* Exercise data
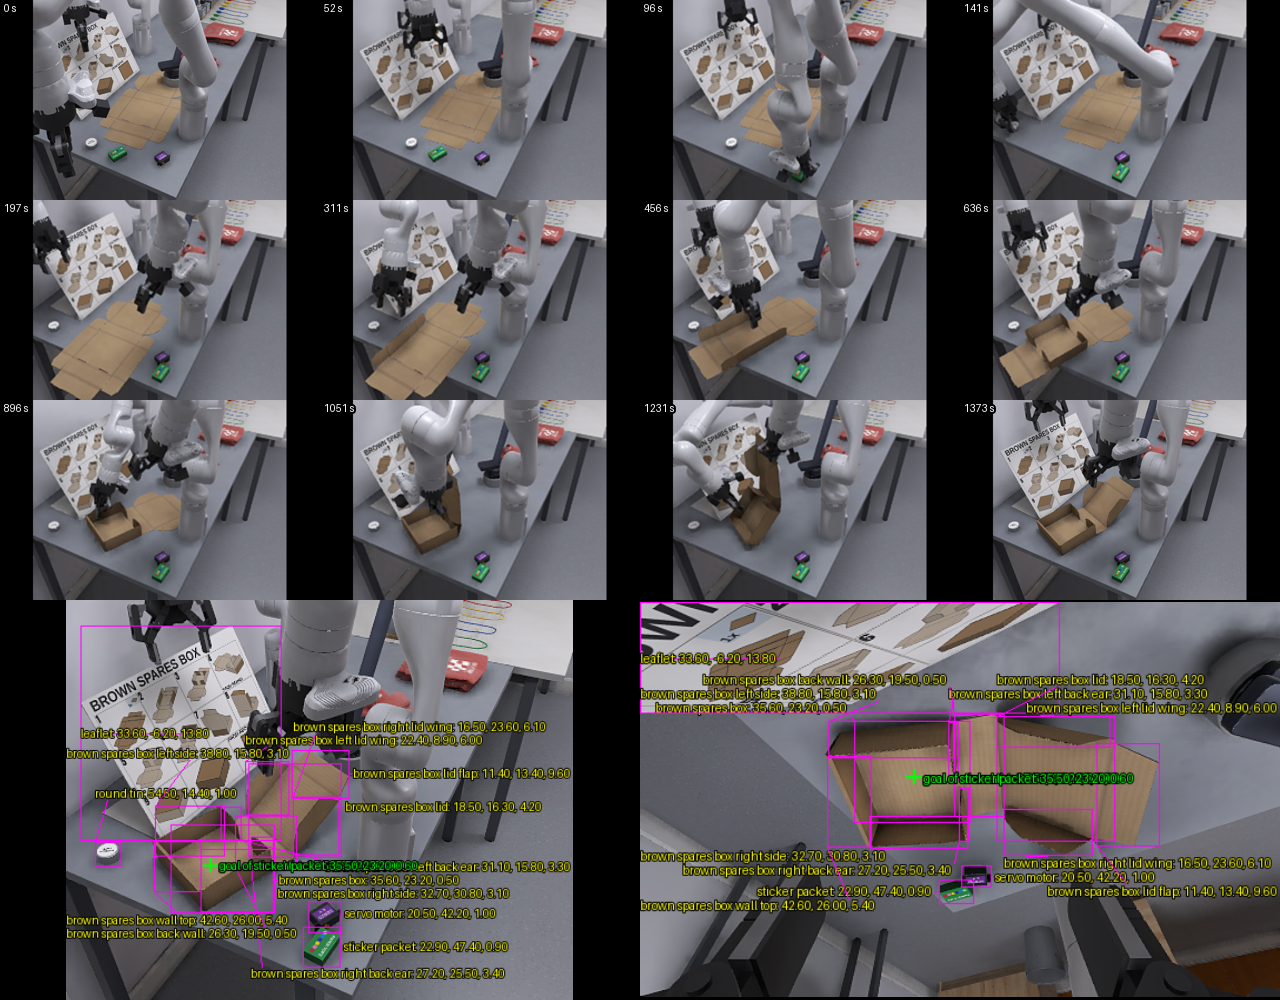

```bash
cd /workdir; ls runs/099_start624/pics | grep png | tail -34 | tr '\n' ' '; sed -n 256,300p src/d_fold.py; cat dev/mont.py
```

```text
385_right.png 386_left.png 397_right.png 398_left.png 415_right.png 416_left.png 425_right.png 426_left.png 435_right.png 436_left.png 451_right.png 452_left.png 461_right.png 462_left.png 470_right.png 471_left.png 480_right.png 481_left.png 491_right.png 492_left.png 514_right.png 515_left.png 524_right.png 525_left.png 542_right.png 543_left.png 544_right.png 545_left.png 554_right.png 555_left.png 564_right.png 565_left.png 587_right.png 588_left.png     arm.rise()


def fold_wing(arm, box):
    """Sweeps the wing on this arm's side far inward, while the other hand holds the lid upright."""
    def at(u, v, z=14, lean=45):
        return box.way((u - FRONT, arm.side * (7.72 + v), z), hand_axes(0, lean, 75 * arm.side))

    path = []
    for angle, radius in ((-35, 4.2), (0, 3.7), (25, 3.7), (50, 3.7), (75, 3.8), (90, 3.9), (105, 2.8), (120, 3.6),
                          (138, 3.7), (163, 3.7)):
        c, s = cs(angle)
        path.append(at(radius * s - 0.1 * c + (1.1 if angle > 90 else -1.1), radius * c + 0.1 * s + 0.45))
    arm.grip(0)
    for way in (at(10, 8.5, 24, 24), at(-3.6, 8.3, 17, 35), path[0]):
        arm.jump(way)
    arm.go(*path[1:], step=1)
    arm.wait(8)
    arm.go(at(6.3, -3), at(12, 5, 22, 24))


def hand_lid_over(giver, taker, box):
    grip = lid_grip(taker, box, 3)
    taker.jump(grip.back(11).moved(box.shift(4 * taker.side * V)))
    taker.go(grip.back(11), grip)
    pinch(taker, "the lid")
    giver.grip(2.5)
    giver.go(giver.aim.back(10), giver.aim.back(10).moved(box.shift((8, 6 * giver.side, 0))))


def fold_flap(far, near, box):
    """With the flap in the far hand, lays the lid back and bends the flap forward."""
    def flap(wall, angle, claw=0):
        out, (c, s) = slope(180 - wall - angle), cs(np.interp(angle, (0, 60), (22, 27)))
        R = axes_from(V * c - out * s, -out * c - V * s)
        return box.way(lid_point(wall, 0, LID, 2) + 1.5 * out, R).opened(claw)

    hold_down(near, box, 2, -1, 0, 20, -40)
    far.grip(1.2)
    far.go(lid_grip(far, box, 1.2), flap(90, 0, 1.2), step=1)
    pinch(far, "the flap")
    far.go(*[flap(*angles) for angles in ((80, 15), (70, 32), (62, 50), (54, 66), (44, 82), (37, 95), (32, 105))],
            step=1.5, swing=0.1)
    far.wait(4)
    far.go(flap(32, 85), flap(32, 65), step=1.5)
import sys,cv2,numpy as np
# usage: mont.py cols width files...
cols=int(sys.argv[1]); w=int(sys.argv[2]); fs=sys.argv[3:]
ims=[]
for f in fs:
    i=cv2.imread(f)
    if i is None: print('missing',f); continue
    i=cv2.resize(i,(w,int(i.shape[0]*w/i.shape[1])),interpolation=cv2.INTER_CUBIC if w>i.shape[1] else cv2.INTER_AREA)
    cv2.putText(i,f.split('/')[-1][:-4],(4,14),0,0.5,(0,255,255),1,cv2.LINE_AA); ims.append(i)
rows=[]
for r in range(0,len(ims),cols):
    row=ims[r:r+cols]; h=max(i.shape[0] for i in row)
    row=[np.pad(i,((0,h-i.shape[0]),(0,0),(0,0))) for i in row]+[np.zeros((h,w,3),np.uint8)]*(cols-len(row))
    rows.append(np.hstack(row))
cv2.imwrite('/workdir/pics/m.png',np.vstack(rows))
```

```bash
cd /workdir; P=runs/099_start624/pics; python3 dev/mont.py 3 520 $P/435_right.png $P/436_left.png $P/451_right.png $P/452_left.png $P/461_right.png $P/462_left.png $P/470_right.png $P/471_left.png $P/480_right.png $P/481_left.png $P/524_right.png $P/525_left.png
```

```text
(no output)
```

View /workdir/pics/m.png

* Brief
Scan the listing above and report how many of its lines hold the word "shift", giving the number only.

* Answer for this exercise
2